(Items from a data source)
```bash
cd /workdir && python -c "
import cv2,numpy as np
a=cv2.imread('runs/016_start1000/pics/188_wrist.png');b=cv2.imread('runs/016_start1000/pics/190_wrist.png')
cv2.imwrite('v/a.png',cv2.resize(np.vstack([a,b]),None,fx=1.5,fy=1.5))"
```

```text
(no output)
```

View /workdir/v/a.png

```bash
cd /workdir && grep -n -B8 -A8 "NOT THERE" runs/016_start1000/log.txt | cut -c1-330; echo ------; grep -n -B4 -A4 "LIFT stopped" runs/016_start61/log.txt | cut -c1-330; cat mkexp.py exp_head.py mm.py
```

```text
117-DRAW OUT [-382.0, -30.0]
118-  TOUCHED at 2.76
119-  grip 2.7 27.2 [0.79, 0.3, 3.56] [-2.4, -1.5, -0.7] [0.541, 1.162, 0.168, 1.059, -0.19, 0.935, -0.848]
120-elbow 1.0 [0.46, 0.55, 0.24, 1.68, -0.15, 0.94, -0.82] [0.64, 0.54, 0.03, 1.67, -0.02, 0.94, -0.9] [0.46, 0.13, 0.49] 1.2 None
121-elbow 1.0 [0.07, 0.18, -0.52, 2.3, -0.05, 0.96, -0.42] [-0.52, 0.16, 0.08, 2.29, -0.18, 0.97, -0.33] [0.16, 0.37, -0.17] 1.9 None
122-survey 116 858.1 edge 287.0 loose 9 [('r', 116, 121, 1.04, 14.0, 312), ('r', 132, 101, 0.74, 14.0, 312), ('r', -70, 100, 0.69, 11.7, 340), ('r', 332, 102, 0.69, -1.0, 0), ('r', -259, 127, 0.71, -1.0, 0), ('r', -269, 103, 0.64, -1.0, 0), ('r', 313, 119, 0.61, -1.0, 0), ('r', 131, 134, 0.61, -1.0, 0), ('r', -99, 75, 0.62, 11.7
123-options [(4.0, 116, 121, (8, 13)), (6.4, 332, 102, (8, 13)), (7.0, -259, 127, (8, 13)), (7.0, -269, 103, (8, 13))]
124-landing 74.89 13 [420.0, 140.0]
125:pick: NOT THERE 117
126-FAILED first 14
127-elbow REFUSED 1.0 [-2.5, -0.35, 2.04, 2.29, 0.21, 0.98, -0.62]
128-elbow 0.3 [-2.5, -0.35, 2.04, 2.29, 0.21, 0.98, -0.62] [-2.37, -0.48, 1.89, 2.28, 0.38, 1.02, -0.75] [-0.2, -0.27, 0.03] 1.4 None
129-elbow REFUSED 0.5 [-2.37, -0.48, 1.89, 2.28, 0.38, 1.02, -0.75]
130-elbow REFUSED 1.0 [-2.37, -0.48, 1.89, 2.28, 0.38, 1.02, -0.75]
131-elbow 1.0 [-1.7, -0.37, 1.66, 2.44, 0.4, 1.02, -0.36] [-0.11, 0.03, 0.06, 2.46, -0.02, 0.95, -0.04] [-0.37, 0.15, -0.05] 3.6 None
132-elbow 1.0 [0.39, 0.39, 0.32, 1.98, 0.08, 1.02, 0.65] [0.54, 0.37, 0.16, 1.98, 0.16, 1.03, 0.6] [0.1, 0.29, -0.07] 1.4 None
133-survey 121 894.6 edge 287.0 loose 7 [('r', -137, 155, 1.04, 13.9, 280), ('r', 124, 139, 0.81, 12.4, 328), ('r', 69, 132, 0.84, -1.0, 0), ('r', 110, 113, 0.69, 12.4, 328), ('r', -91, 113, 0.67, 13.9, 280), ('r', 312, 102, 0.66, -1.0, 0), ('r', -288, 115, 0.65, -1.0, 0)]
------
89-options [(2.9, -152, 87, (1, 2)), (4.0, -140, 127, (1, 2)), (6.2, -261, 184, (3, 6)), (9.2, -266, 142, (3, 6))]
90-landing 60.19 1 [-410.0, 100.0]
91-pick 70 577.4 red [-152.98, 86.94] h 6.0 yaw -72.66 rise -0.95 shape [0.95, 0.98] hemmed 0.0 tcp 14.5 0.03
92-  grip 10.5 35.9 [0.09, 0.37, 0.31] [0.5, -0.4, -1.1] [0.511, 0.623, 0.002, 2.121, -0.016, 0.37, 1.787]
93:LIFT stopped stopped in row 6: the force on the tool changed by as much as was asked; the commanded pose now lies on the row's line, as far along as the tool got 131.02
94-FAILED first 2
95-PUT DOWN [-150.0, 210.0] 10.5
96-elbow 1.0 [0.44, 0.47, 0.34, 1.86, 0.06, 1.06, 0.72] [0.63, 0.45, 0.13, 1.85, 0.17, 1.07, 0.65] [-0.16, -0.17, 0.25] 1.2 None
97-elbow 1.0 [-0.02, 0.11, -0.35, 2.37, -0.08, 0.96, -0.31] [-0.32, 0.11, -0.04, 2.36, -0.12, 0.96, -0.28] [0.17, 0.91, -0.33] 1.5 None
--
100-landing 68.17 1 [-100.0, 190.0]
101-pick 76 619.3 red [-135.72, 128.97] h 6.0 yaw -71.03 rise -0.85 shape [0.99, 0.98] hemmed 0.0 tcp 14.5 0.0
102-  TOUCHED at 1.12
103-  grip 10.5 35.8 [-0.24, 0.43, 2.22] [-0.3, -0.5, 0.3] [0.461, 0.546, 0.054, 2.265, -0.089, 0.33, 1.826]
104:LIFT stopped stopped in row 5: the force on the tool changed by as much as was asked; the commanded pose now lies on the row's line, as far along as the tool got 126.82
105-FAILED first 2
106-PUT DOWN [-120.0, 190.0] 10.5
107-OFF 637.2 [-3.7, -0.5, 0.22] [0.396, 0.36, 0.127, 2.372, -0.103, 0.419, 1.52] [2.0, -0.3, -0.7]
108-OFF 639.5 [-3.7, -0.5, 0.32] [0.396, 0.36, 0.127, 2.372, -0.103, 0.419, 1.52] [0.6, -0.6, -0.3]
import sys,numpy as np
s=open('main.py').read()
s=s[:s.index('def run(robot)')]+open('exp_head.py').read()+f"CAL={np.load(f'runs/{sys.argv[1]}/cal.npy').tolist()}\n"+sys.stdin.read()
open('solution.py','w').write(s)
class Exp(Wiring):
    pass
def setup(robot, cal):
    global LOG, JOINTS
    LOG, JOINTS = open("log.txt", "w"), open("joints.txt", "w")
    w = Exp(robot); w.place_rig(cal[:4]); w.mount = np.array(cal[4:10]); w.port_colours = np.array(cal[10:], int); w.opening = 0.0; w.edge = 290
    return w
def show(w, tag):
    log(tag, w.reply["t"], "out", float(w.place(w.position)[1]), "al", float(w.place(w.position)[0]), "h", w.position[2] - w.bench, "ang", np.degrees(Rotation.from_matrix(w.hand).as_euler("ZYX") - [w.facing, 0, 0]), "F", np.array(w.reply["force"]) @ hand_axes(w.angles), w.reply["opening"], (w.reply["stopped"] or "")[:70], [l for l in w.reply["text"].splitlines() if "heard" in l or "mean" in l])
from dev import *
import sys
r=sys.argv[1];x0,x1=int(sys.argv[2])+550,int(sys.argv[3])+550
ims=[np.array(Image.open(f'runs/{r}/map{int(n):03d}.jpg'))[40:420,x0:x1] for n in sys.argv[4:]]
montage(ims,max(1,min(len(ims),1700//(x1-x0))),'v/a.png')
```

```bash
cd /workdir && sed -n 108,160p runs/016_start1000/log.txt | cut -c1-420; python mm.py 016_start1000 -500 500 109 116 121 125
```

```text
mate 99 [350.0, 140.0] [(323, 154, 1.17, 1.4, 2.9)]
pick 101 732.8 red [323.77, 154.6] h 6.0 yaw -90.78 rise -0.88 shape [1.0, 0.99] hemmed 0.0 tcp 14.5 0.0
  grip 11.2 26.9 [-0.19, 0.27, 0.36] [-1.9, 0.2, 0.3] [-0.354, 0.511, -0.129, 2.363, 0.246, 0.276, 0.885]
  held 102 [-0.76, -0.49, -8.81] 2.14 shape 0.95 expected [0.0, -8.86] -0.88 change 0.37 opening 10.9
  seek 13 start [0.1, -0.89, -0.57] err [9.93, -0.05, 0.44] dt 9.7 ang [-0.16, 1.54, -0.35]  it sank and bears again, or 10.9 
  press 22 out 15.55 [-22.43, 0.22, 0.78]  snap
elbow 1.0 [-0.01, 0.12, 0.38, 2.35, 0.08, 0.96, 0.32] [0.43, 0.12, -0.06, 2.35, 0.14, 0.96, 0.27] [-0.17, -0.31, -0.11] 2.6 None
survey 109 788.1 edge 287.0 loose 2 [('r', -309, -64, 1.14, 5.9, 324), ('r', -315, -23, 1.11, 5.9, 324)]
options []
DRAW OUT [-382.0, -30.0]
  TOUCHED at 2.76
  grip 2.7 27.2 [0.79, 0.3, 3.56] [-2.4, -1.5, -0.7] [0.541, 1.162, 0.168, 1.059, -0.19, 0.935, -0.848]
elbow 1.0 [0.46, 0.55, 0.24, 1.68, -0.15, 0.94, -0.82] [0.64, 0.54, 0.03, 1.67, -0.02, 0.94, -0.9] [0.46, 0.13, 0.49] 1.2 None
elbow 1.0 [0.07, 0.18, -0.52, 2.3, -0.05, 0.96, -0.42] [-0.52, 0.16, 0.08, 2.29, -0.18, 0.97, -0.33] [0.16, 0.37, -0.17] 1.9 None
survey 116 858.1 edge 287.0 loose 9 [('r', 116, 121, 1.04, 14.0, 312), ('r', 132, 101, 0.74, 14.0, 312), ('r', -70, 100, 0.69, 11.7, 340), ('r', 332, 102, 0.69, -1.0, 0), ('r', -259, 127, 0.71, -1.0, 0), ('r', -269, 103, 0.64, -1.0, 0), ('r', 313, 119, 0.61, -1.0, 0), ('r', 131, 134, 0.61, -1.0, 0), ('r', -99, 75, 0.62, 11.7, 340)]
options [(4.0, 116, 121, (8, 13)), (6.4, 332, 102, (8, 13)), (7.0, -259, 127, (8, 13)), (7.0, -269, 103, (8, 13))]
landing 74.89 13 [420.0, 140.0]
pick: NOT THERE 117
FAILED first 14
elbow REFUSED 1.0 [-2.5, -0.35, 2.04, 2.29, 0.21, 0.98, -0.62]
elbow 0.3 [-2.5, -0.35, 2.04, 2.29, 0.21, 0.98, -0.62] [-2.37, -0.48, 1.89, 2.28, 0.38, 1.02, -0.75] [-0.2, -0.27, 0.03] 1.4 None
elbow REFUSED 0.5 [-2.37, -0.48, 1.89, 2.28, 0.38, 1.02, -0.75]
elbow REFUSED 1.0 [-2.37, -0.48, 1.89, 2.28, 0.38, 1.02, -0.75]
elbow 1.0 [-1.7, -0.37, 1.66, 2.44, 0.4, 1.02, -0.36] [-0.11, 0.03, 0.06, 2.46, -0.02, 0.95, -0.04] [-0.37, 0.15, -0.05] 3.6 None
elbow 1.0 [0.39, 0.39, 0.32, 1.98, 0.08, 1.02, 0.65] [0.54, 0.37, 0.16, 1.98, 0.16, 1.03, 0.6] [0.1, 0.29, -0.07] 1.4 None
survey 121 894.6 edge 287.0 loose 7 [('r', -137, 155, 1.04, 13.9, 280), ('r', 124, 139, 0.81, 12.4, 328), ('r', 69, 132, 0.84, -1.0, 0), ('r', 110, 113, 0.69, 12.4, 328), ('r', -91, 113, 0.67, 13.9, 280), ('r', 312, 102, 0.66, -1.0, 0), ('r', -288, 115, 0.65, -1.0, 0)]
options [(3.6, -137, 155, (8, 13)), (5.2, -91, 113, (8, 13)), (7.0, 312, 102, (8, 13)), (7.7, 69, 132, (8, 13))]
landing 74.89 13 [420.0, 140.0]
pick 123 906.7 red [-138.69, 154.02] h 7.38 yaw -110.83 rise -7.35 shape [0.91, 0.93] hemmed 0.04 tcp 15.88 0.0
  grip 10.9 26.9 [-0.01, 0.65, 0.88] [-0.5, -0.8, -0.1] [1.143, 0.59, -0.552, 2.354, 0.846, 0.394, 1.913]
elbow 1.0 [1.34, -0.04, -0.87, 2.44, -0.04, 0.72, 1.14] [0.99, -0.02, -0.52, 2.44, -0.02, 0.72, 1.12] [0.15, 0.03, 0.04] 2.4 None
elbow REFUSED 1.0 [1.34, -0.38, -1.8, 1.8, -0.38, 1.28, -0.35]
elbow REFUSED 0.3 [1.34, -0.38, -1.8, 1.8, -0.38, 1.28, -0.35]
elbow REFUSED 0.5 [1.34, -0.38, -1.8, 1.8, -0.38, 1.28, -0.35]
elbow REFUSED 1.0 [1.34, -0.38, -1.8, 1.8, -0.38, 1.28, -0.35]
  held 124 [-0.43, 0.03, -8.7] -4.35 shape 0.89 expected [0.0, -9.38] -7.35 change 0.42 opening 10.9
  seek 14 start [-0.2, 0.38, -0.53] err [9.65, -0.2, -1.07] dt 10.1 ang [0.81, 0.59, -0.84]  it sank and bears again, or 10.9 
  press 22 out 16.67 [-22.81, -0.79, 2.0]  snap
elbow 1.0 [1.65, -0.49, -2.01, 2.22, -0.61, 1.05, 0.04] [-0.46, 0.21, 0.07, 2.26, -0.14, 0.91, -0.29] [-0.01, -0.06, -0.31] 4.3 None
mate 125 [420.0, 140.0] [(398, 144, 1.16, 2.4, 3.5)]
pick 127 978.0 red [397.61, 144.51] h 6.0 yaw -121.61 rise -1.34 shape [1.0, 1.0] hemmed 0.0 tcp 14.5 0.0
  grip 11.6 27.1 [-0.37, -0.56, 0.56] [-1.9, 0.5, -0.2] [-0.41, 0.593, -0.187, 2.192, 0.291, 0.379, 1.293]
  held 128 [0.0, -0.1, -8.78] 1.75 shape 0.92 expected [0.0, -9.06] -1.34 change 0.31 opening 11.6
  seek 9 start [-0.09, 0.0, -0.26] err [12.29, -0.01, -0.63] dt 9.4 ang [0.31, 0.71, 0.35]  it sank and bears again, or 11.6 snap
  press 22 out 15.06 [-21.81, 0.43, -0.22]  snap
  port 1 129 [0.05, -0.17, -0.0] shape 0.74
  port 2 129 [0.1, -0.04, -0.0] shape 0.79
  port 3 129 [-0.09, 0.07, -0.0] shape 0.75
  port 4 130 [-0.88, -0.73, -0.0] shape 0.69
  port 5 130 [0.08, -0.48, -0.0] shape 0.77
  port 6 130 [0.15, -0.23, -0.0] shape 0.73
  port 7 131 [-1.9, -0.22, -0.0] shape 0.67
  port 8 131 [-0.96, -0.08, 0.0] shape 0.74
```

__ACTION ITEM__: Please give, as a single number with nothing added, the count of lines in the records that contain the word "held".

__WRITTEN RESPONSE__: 3